“MARY POPPINS RETURNS” My rating: B+ (Opens wide on Dec. 19)
130 minutes | MPAA rating: PG
First, the most obvious question: Is “Mary Poppins Returns” as good as the 1965 original?
Answer: No. But it comes close.
Disney’s original “Poppins” is one of — if not the — greatest family films of all time. Everything about it works, from the performances to the writing, the execution, and especially the Sherman Brothers’ astounding score of instantly hummable songs.
So when director Rob Marshall (“Chicago,” “Into the Woods,” “Nine”) took on this sequel, he had a lot to live up to.
Mostly he succeeds. There are a few flat sequences and the new Music Hall-steeped score by Marc Shaiman and Scott Wittman, while perfectly serviceable and occasionally inspired (the moving “The Place Where Lost Things Go, for example), is never as catchy as the original.
But Emily Blunt makes for a slyly entertaining Mary, “Hamilton” star and creator Lin-Manuel Miranda makes a solid film debut, and several of the musical numbers are showstoppers. A delectable sense of childlike wonder prevails.
The plot cooked up by David Magee, John DeLuca and Marshall draws heavily from P.L. Travers’ nine “Poppins” books, and in many instances offers a sort of variation on high points from the ’65 film.
The setting has been advanced from pre World War I London to the Depression era. Michael and Jane Banks, the kids from the original, are now adults (played by Ben Whishaw and Emily Mortimer). Michael, the widowed father of three, still works at the bank where his father was employed; Jane, taking a cue from her suffragette mother, is a labor organizer.
Michael, who is hopeless with money, is about to lose the family home to foreclosure by his own employer (represented by two-faced exec Colin Firth). The family’s only hope is to find a small fortune in bank shares purchased decades earlier — but the papers have all gone missing.

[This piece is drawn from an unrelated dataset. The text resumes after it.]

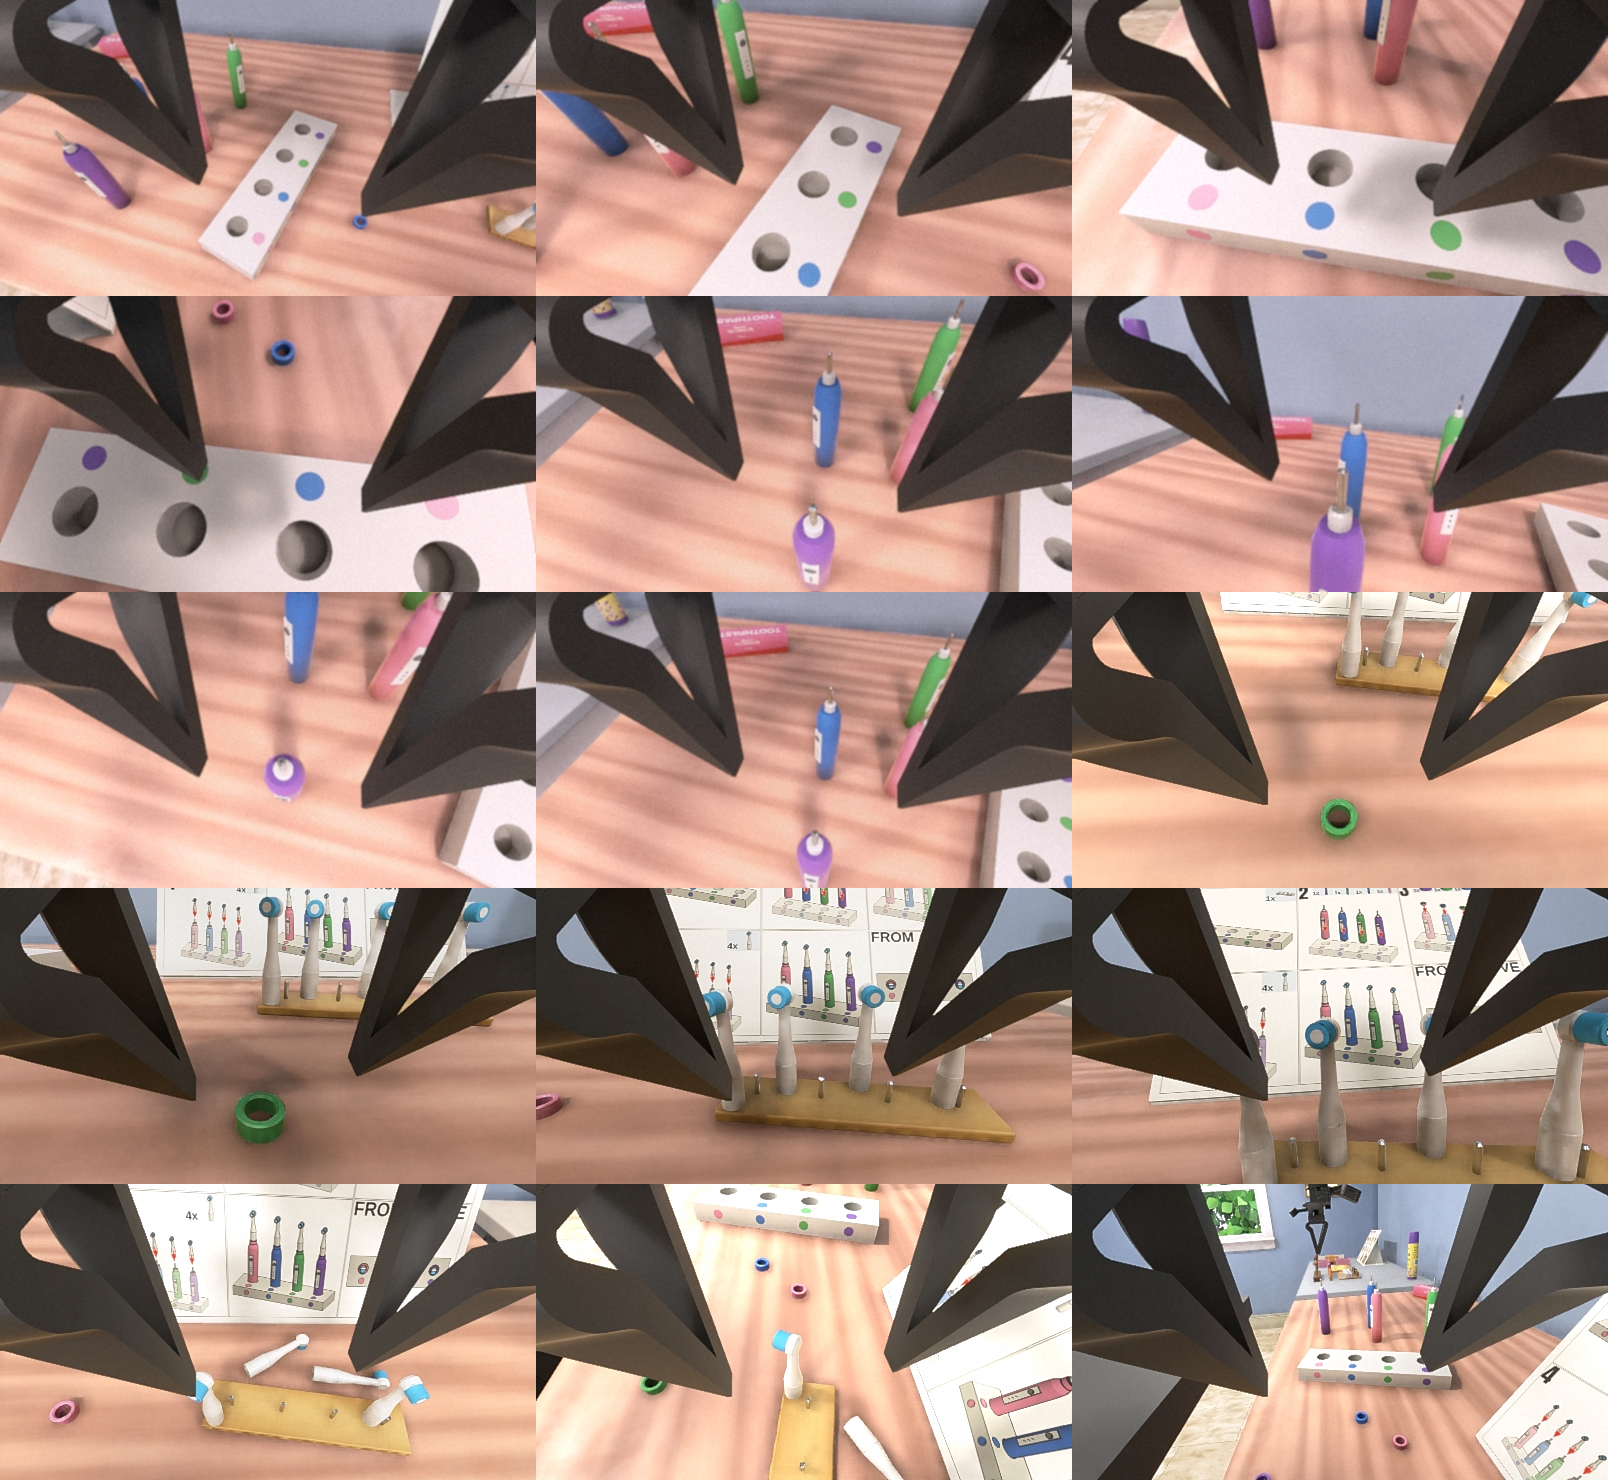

Into this tense situation who should appear but Mary Poppins (Blunt), who in her own no-nonsense way organizes and entertains the incredibly adorable kids (Pixie Davies, Nathanael Saleh and Joel Dawson) with a series of fantastic adventures.
Our narrator through all this is a lamplighter, Jack (Miranda), who serves precisely the same function as did Dick Van Dyke’s chimneysweep Bert in the original. Introduced with the song “Lovely London Sky,” Jack is featured in “Trip a Little Light Fantastic” featuring a host of dancing lamplighters that mirrors the “Step in Time ” extravaganza from 1965.